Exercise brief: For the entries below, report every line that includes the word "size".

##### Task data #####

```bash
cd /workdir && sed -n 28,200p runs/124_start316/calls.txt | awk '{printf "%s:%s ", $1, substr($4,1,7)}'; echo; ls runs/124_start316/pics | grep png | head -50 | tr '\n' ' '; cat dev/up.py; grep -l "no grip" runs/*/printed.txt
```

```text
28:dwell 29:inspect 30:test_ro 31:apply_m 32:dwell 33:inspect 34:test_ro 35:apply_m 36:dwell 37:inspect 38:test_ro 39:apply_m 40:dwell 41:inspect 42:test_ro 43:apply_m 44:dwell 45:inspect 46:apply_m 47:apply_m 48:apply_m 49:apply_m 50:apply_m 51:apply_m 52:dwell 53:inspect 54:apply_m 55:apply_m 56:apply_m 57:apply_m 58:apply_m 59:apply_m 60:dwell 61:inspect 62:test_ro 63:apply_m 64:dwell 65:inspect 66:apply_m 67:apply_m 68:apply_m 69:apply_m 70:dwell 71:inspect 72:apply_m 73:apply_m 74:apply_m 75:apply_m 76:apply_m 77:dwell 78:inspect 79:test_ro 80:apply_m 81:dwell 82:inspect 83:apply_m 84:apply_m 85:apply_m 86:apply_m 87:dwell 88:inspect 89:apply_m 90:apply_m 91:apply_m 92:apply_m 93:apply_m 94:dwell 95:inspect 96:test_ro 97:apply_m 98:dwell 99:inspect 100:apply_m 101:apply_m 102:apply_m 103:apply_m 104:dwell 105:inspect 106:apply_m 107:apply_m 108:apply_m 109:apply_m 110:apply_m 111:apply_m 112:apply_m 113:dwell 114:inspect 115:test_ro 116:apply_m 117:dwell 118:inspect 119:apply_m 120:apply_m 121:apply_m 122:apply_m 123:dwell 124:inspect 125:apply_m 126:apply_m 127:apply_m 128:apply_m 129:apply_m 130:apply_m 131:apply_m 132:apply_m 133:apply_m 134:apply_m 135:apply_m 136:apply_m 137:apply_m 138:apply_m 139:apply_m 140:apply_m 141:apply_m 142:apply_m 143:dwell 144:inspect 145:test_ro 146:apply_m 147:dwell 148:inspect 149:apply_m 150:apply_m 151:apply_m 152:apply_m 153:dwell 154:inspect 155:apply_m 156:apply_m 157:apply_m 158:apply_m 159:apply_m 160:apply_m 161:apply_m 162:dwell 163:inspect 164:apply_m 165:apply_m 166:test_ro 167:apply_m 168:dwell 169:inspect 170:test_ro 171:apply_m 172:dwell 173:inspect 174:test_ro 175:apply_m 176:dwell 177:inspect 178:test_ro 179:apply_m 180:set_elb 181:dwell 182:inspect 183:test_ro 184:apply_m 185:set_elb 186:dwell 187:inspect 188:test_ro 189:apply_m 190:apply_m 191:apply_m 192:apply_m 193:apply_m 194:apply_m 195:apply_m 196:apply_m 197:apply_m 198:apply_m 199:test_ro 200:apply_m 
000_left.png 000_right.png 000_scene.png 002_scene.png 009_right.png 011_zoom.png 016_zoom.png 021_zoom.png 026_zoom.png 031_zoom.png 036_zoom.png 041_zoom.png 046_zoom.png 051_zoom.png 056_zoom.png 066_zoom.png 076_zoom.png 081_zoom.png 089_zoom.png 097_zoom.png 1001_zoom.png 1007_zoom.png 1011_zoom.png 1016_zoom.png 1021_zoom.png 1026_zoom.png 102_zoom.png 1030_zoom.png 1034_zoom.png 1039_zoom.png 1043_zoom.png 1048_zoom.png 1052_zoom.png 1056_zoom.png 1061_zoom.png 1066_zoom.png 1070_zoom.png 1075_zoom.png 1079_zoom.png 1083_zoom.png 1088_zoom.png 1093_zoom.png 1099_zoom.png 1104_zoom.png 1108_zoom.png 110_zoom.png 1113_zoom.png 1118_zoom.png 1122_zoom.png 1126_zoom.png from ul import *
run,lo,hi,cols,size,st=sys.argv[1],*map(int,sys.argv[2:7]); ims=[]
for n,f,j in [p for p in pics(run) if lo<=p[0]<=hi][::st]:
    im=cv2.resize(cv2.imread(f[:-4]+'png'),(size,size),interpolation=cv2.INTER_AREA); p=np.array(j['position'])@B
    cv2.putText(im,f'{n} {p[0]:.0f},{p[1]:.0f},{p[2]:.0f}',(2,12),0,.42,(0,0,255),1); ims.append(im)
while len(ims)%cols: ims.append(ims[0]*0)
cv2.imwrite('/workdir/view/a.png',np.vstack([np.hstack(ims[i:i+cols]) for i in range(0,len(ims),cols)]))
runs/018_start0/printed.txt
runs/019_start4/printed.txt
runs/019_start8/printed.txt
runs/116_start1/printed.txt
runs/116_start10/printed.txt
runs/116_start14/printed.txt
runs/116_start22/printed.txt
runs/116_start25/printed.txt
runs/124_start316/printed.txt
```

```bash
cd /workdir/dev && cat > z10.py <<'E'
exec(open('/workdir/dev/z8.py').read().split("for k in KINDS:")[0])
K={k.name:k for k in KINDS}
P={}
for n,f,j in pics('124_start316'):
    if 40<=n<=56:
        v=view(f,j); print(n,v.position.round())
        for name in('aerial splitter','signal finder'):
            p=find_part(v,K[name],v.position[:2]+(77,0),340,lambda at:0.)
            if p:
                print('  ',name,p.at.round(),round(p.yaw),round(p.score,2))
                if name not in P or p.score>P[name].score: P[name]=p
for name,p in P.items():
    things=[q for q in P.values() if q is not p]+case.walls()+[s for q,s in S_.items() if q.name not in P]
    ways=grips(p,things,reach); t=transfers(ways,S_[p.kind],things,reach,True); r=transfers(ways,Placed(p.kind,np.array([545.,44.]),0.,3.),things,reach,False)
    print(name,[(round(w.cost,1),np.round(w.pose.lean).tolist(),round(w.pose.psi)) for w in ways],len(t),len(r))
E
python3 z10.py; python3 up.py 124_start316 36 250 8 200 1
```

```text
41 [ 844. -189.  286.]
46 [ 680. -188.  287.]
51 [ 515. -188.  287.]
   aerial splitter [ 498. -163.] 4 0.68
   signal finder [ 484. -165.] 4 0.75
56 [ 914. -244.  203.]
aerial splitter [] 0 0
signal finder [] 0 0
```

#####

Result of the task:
run,lo,hi,cols,size,st=sys.argv[1],*map(int,sys.argv[2:7]); ims=[]
    im=cv2.resize(cv2.imread(f[:-4]+'png'),(size,size),interpolation=cv2.INTER_AREA); p=np.array(j['position'])@B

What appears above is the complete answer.